Fuentes cercanas al «caso Leire» aseguran que la Unidad Central Operativa (UCO) de la Guardia Civil rastrea el destino de cientos de miles de euros en comisiones que, según los primeros indicios, acabaron en manos del grupo formado por la conocida como fontanera del PSOE, el expresidente de la SEPI Vicente Fernández y Antxon Alonso, socio de Santos Cerdán en Servinabar, según publica este viernes El Confidencial.
Los investigadores tienen previsto iniciar en las próximas semanas un análisis exhaustivo de la situación patrimonial de los investigados, así como de sus cuentas bancarias y bienes. Las sospechas son fundadas: las operaciones detectadas hasta ahora, que dieron lugar a los arrestos y al estallido del caso, serían solo una parte de una trama de mayor alcance que podría derivar en la apertura de nuevos expedientes conforme avance la investigación.

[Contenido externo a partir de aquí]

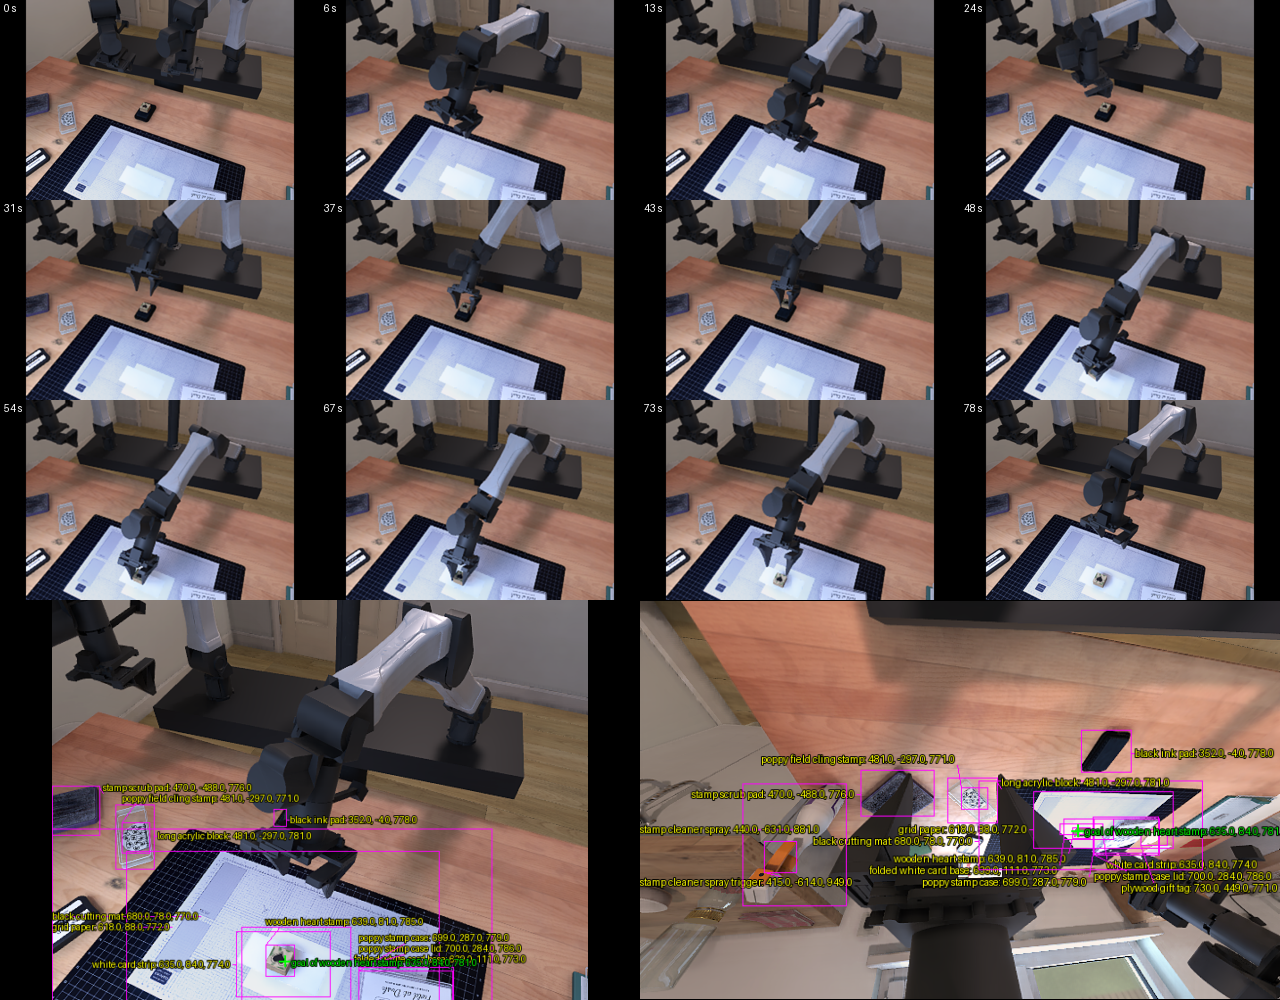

El rastro del dinero será clave en una fase todavía secreta del procedimiento, que afecta a diversas empresas públicas. De momento, la UCO y la Fiscalía Anticorrupción han establecido que los tres principales investigados percibieron más de 700.000 euros en comisiones en cinco operaciones distintas, “implicando en su operativa a empresas públicas y entidades dependientes de la SEPI”. Lejos de cerrarse, el listado de actuaciones bajo sospecha amenaza con ampliarse.
Los registros practicados en los últimos días ya ofrecen una idea de la magnitud de la presunta trama. Además de la propia SEPI, la Guardia Civil entró en Mercasa, Enusa y Correos, así como en los ministerios de Hacienda y de Transición Ecológica y en Cofivacasa. A medida que la UCO vaya entregando nuevos informes, está previsto que los tres investigados vuelvan a ser citados a declarar ante el juez.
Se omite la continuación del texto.